First of all, thanks Tim for your reply.
Tim Holloway wrote:Just to be clear, I'm taking it as a given that you're NOT attempting to do any sort of threading here, that these are, in fact, multiple concurrent client requests. Because although it may not be apparent, most of the business logic in a Spring Boot app runs under a Servlet or JSP and both of those are absolutely forbidden to spawn threads.
Correct, I'm not starting manual threads anywhere: anyway, concurrent requests handling very same object may happen. The whole scenario is that
before I optimized @Service code responsible to handle the business transaction, an user had to wait about 1.5 minutes (!!) before the transaction completes. Somehow, an user managed to execute the very same request twice in a really short time (we actually think that the web UI allowed them to execute some kind of double click). The result was: whole transaction executed twice.
Tim Holloway wrote:
As far as database locking goes, my understanding of Optimistic Locking in JPA is that before an update is posted the JPA infrasstructure does a fetch of the affected record(s) and checks to make sure no one has modified them elsewhere, throwing an Exception if they have. Been there/done that.
My own database logic, which I've often mentioned elsewhere on the Ranch has essentially 3 layers.
* The Entity Layer, which (surprise!) defines the table and View Entity classes.
* The DAO Layer, which is primarily concerned with CRUD and finders for individual tables, or tightly-bound parent-child table pairs. Lately Spring Data's repository feature has supplanted a lot of the brute-force logic for me.
* The Service Layer. This layer works on a "working set" of related records (a directed graph). It detaches the graph from the JPA system before returning a fetched set to the higher levels of the app and it re-attaches (merges) when the business levels request a Service method to update the datastore. The Service layer delegates its dirty work to the DAOs.
Both the Service Layer and DAO layer classes are marked @Transactional,wwhere the DAO transactions get adopted into the transaction of the service that uses them (I forget the exact name of that option, though).
I'd say it's a textbook solution...
Tim Holloway wrote:
Once a Service is bound in a Transaction, it will either queue behind other Transactions or throw a locking Exception if it cannot otherwise resolve matters.
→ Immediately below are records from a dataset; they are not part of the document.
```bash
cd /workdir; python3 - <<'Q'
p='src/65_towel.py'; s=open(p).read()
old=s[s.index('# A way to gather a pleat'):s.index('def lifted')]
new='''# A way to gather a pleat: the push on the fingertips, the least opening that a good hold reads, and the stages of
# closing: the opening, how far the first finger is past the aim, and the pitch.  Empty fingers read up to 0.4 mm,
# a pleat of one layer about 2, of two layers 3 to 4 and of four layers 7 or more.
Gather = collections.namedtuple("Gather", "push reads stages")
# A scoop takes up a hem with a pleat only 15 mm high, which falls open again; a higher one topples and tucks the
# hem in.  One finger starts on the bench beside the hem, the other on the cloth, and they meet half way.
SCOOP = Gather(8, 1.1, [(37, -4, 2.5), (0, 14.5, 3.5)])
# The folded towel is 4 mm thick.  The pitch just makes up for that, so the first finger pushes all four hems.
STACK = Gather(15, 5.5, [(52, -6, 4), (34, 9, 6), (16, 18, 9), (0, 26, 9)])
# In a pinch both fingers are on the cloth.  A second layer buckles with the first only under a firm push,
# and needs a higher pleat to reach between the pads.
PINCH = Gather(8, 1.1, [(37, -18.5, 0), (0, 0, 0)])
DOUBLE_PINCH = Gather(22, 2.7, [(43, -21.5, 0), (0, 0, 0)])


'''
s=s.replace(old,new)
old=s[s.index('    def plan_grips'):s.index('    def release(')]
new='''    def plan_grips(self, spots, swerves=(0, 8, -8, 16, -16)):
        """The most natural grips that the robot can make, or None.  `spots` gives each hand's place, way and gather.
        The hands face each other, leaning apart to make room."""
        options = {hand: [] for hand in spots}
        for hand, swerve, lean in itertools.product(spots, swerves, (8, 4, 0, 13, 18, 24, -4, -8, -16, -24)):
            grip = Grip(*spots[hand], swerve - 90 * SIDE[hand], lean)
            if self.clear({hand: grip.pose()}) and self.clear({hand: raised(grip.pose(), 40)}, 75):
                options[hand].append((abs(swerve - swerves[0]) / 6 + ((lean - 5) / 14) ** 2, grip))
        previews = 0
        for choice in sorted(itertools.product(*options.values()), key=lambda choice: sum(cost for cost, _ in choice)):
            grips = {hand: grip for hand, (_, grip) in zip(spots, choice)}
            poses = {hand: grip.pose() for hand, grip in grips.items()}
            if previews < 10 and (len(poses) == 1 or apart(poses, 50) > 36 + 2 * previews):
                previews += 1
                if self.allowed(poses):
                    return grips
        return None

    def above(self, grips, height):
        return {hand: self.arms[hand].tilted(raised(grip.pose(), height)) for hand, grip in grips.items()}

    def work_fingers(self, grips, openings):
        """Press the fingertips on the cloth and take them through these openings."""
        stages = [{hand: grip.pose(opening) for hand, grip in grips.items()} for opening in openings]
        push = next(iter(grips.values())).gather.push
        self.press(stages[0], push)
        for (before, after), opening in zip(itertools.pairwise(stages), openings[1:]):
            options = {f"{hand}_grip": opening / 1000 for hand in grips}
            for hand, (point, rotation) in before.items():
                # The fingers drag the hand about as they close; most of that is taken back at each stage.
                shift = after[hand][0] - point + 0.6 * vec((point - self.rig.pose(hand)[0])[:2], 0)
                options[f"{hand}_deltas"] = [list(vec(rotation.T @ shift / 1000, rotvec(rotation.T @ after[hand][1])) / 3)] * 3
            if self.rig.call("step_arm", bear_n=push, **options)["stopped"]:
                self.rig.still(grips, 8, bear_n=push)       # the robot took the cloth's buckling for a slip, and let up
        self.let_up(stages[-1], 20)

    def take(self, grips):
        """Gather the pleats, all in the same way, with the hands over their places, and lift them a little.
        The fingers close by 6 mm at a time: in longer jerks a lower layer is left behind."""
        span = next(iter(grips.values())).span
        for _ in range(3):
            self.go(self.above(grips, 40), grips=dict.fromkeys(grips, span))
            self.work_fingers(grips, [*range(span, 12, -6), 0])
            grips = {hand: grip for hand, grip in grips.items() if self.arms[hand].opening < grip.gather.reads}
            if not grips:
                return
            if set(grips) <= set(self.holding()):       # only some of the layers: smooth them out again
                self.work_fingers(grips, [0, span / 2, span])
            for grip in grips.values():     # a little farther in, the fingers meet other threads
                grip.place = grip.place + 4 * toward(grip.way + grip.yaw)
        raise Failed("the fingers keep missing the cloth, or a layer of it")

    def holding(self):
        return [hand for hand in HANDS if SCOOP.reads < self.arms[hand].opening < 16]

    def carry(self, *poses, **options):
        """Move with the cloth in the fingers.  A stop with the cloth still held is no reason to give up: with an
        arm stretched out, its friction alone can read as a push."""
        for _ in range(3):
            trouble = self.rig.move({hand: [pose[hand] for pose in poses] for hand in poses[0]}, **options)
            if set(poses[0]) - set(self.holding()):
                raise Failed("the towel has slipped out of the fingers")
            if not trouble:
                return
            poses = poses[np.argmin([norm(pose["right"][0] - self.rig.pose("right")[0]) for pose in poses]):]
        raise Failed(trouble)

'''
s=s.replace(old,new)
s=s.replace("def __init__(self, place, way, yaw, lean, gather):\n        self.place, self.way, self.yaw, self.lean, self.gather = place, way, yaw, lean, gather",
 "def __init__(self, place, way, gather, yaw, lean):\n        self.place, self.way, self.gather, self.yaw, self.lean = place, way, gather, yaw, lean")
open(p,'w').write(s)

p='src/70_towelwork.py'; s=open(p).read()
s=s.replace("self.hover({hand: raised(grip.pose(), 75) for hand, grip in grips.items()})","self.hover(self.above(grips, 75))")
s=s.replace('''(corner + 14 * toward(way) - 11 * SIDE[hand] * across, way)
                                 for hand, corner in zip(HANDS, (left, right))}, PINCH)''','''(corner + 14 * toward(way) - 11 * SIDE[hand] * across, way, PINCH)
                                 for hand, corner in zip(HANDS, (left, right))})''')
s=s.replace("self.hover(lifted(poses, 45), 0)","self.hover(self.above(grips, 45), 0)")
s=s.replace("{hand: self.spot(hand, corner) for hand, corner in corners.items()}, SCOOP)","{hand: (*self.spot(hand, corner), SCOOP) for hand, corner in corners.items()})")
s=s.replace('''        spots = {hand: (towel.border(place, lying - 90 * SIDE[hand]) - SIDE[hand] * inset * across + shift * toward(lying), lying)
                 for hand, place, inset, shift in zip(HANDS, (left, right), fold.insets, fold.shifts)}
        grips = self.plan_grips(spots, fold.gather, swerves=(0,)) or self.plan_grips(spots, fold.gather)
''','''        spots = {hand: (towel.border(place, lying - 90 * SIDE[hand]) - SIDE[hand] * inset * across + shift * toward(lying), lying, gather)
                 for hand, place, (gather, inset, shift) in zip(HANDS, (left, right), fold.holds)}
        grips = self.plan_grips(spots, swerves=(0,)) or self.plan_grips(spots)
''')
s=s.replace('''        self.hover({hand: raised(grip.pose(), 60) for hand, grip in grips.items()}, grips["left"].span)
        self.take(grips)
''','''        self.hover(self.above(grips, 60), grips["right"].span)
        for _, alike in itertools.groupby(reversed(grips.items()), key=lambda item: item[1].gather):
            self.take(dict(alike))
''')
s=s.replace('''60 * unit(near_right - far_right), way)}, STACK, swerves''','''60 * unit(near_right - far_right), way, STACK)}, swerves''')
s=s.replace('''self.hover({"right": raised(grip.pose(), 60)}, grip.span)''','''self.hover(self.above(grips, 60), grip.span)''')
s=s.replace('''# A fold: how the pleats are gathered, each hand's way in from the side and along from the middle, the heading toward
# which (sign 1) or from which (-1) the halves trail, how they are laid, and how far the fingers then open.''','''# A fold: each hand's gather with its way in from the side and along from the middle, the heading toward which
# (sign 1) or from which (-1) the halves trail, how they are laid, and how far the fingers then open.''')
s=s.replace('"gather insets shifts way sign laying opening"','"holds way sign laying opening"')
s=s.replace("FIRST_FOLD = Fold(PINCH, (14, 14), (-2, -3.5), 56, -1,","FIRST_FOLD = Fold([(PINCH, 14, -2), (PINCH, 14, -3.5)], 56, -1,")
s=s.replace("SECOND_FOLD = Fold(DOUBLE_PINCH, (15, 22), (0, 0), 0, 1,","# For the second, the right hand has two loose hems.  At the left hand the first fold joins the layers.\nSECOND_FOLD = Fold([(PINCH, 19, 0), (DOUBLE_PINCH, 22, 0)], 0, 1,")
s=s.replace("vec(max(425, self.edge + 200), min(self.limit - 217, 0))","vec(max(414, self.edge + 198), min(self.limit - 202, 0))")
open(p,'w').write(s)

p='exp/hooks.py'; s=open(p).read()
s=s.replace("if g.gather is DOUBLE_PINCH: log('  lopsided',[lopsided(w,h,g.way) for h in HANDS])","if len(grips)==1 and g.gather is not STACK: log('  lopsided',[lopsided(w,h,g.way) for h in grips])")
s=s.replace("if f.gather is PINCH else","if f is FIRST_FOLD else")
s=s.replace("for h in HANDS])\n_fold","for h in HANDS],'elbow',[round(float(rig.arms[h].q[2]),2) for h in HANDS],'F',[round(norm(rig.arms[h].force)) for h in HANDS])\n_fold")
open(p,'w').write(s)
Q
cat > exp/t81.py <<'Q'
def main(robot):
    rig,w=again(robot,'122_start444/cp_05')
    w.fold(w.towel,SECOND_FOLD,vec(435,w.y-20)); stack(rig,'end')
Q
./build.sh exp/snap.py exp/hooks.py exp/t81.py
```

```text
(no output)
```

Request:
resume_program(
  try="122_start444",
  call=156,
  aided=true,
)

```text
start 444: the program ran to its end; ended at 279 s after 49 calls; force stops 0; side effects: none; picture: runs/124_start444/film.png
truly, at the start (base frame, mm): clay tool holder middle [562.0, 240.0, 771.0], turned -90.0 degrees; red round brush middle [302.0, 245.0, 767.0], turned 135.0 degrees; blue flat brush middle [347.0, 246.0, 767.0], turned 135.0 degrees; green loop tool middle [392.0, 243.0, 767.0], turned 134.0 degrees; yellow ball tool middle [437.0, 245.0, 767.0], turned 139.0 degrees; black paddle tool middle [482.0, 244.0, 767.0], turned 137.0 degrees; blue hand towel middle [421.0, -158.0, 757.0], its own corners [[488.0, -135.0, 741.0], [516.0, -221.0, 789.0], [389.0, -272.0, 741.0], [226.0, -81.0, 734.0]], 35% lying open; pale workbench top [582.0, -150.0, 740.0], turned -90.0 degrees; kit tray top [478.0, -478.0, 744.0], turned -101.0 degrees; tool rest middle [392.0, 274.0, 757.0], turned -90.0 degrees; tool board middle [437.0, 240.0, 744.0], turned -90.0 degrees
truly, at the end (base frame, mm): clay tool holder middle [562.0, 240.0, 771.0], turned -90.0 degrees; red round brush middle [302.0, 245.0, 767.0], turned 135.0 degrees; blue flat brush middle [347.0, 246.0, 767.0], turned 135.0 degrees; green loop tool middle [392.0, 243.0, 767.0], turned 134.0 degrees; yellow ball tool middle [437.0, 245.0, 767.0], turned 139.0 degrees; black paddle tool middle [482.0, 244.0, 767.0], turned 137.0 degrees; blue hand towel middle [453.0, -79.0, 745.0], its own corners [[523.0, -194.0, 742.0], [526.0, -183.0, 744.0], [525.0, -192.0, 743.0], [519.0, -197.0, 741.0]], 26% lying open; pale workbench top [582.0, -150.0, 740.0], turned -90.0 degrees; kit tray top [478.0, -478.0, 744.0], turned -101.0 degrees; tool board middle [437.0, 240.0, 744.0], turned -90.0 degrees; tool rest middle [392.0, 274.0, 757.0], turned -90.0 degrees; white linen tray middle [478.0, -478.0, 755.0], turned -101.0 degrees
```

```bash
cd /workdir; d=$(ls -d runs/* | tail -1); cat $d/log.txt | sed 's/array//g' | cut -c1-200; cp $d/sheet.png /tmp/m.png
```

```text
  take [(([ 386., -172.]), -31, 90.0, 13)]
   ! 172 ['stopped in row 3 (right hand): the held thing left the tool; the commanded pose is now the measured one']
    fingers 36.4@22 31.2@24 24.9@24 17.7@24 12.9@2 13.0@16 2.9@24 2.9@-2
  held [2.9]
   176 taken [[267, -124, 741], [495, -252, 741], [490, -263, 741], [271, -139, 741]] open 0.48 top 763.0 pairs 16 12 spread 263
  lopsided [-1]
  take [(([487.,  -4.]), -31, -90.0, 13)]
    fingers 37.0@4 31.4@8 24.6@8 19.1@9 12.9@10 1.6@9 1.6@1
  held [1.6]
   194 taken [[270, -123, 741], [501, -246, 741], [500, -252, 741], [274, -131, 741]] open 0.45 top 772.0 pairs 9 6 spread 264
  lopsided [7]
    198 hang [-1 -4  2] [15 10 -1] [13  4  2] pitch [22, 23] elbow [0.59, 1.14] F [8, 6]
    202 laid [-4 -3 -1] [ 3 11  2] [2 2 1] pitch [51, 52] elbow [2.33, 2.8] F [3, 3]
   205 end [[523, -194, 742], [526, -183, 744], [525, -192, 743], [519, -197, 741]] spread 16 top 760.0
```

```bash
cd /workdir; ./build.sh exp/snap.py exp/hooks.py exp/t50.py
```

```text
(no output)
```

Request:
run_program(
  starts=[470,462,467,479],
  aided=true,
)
In the case of a lock exception, the service is going to have to re-think its own changes to whatever Entities had conflicting requests and resolve them before trying again. Which sounds intimidating, but isn't something I've had many problems with.
Well, this should depend actually on isolation level of the transaction, but i don't think it it's enough to prevent lost updates without some kind of checking on data. Suppose two distinct transactions are trying to perform some kind of action on a given entity at the same time: a possible scenario is the following:
a) Tx A tries a SELECT FOR UPDATE on entity and gets the lock;
b) Tx B tries a SELECT FOR UPDATE on the same entity and waits for some time before getting a Locking Timeout or something similar;
c) Tx A commits the transaction and releases the lock
d) Tx B is granted the lock on the entity, and commits, overriding data set by transaction A.
At the very end, one needs to
thread some business transactions as not-repeatable, and to use some property (a status of the entity, for example, to mark it as "processed"), but this not a job that a framework may accomplish by its own. A solution may be to throwing a LockingException immediately, and rollback the transaction.
Anyway my question was about a pattern to follow whenever you cannot add a @Version attribute to an entity for any reason. The approach I followed was to use an "OptimisticLock" entity which unique key is derived by the actual entity being persisted, and work on @Version field of the wrapping an OptimisticLock.
To be honest, I think that is the entity design is flawed and it would be wise to fix it before it's too late.